3. Standar Perencanaan Keperawatan
Perawat membuat rencana tindakan keperawatan untuk mengatasi masalah dan meningkatkan kesehatan klien.
Kriteria proses, meliput i
a). Perencanaan terdiri atas penetapan prioritas masalah, tujuan, dan rencana tindakan keperawatan.
b). Bekerjasama dengan klien dalam menyusun rencana tindakan keperawatan.
c). Perencanaan bersifat individual sesuai dengan kondisi atau kebutuhan klien.

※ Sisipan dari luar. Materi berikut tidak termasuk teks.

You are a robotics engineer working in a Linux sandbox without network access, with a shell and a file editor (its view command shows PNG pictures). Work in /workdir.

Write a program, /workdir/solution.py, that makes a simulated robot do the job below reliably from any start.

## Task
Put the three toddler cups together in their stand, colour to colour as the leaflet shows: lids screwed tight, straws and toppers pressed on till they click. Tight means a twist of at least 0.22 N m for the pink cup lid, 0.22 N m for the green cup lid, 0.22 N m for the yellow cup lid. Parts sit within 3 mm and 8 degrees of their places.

d). Mendokumentasi rencana keperawatan. 4. Standar Implementasi
Perawat mengimplementasikan tindakan yang telah diidentifikasi dalam rencana asuhan keperawatan
Kriteria proses, meliput i:
a). Bekerjasama dengan klien dalam pelaksanaan tindakan keperawatan. b). Kolaborasi dengan tim kesehatan lain.
c). Melakukan tindakan keperawatan untuk mengatasi kesehatan klien. d). Memberikan pendidikan pada klien dan keluarga mengenai konsep,
keterampilan asuhan diri serta membantu klien memodifikasi lingkungan yang digunakan.
e). Mengkaji ulang dan merevisi pelaksanaan tindakan keperawatan berdasarkan respons klien.
5. Standar Evaluasi Keperawatan
Perawat mengevaluasi kemajuan klien terhadap tindakan keperawatan dalam pencapaian tujuan, dan merevisi data dasar dan perencanaan.
Kriteria proses
a). Menyusun perencanaan evaluasi hasil dari intervensi secara konprehensif, tepat waktu, dan terus-menerus.
b). Menggunakan data dasar dan respons klien dalam mengukur perkembangan ke arah pencapaian tujuan.
c). Memvalidasi dan menganalisis data baru dengan teman sejawat.
d). Bekerjasama dengan klien keluarga untuk memodifikasi rencana asuhan keperawatan.
e). Mendokumentasi hasil evaluasi dan memodifikasi perencanaan.
Dalam memenuhi standar asuhan keperawatan inilah mahasiswa profesi keperawatan banyak membutuhkan informasi yang dapat dijadikan sebagai pedoman dalam melakukan tindakan asuhan keperawatan. Asuhan keperawatan ini akan dipertanggung jawabkan didepan para dosen penguji masing-masing. Sehingga mahasiswa keperawatan harus benar-benar memperhatikan datanya dalam membuat tugas laporan mengenai penyakit pasien.